Thursday, June 25, 2009

pictures and ramblings...

these are just some pictures from yesterdays ramblings around the old independence mine site.








loads to do before i leave saturday. i always put everything off til the last minute. now i'm madly making lists to check off. it will all work out. of course, busy for me is a normal day for most people i know...so i'm not really complaining.

apparently, this jon and kate with the multiple kids have announced they are divorcing. not that i watch the show..i never have. i have caught clips of it when channel surfing. sad that people use thier kids for thier own gain. i guess my opinion is that if you have that many kids you have even more responsibility to give them a stable upbringing. they probably started with good intentions. pay the bills, have enough care/supplies for the number of kids that came thier way. as they say,"the road is paved with good intentions". these people got greedy. "money is the root of all evil" and there is much truth in this. ulitmately, these people used thier kids to become wealthy beyond what was reasonable and now these kids will pay for it. one wonders what they will think one day when they figure out that thier lives were put on public display for the benefit of thier parents.

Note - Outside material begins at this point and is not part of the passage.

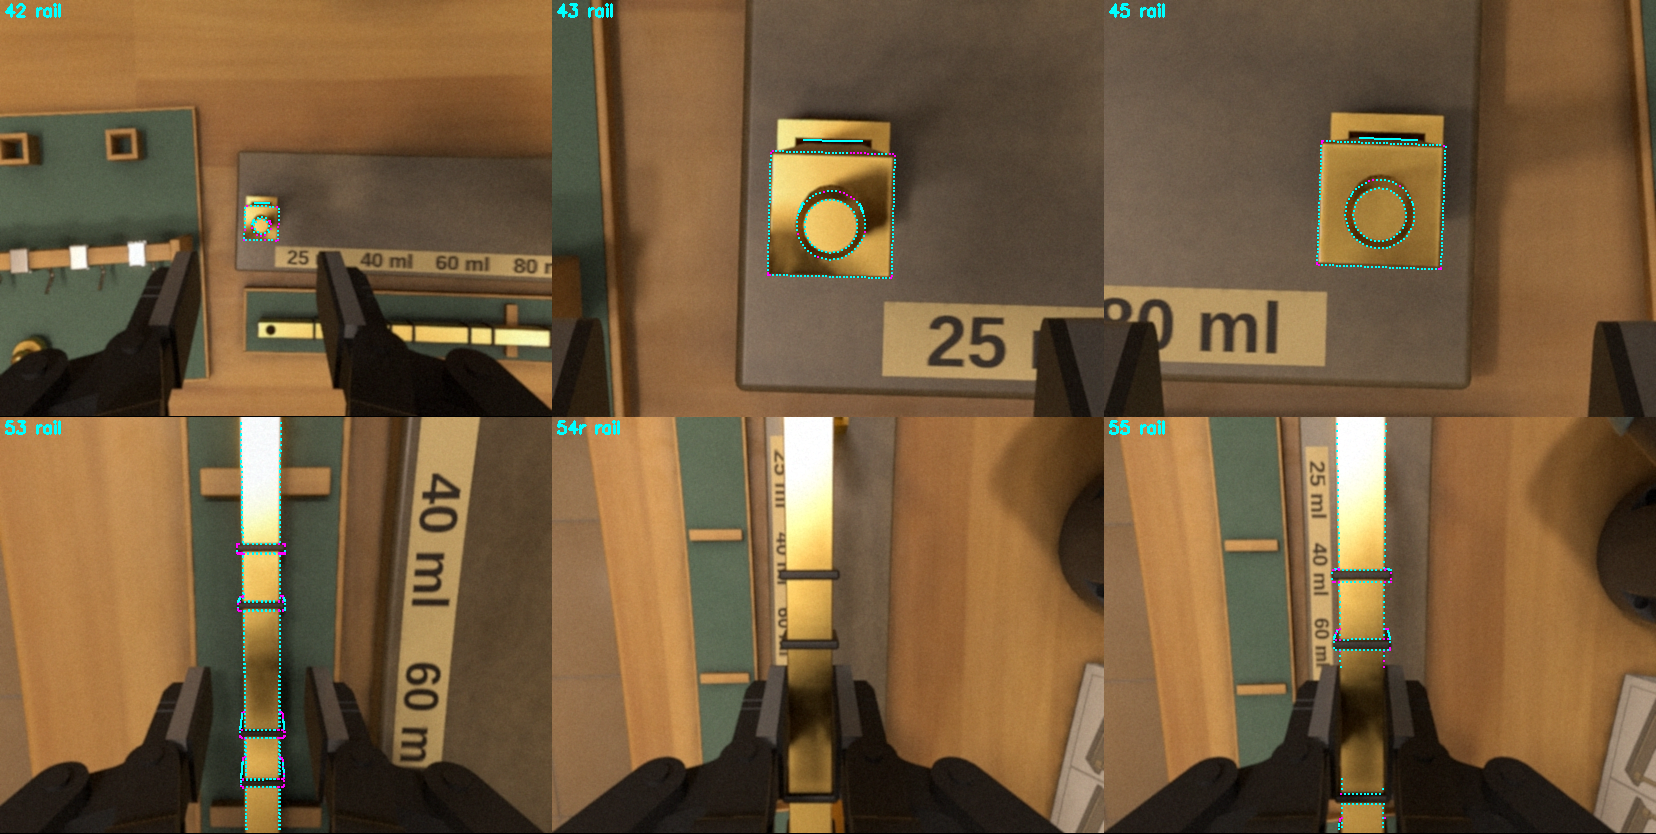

it's just annoying to me. having kids is a huge responsibility. maybe i tend to judge others a bit as i have no kids. when i was young i thought that when i got to a certain age and i wasn't married, i'd just have kids. when i got to those ages though i was mature enough to realize that being a parent wasn't really something i wanted to do alone. people do it,but being single has great benefits,being a single parent though is tough. why would i give up my single life to be totally stressed and ultimately probably not do as well by kids as i would otherwise. if i was independantly wealthy...maybe i would have made a different choice.

i think we all have our own life path to follow and i have just taken my path and accepted it for what it is. accepting your life the way it comes to you will bring you more joy than if you fight it. doors open and you walk through them. if you force a door open you may be very unhappy with what comes to you. another common saying, "be careful what you ask for you may get it".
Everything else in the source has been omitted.